Analysis by Barbara Ehrenreich of W’s speech in Cleveland on 10 July 2007, where among other things, George spoke up vs. socialized medicine — or in Bush-babel, “Federalized medicine”.

GWB: “I strongly object to the government providing incentives for people to leave private medicine, private health care to the public sector. And I think it’s wrong and I think it’s a mistake. And therefore, I will resist Congress’s attempt … to federalize medicine … In my judgment that would be — it would lead to not better medicine, but worse medicine. It would lead to not more innovation, but less innovation.”

EHRENREICH: “Now you don’t have to have seen “Sicko” to know that if there is one area of human endeavor where private enterprise doesn’t work, it’s health care. Consider the private, profit-making, insurance industry that Bush is so determined to defend. What “innovations” has it produced? The deductible, the co-pay, and the pre-existing condition are the only ones that leap to mind. In general, the great accomplishment of the private health insurance industry has been to overturn the very meaning of “insurance,” which is risk-sharing: We all put in some money, though only some of us will need to draw on the common pool by using expensive health care. And the insurance companies have overturned it by refusing to insure the people who need care the most – those who are already, or are likely to become, sick.”

Well OK, then…

Keep in mind “43” was arguing against any expansion of federal law — the State Children’s Health Insurance Programs (S-CHIP), which provides health coverage for uninsured American children, as authorized under Title XXI of the Balanced Budget Act of 1997. States may set eligibility requirements within broad Federal guidelines, but the thrust of the legislation — to provide a safety net for children with medical needs, who otherwise could not afford care.

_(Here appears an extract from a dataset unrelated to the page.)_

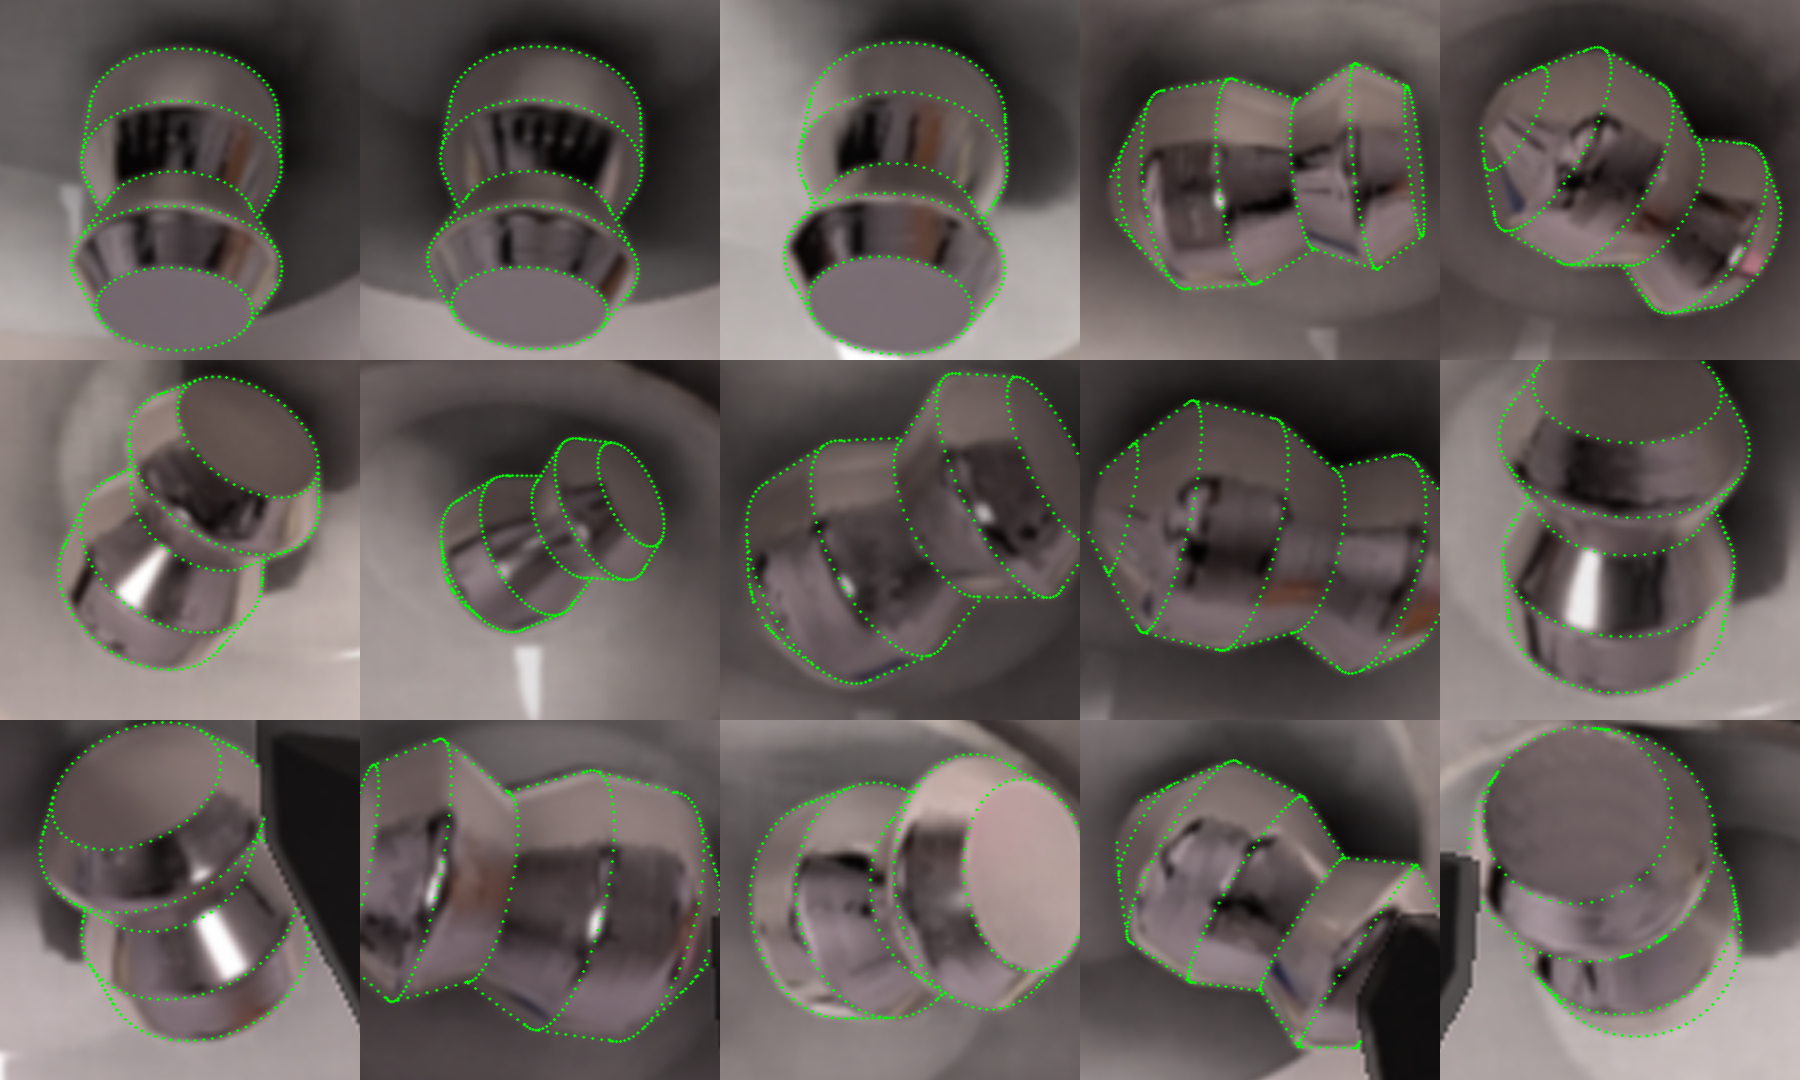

Ironically, W was speaking in Cleveland, a city of burgeoning unemployment and poverty, both metrics which have expanded since George took office. Incredibly, in the lengthy Q&A following Bush’s speech, W complained: “Anybody work here in this town? ” — of course, referencing the length of the public appearance, but none-the-less, a faux pas when spoken in America’s poorest big city.

On a related note from Ohio in May of this year — the city council of Oberlin, Ohio in Lorain County, passed a resolution urging Congress to enact impeachment proceedings against the boy emperor, W. As is sung in the limbo song, “how low can you go?”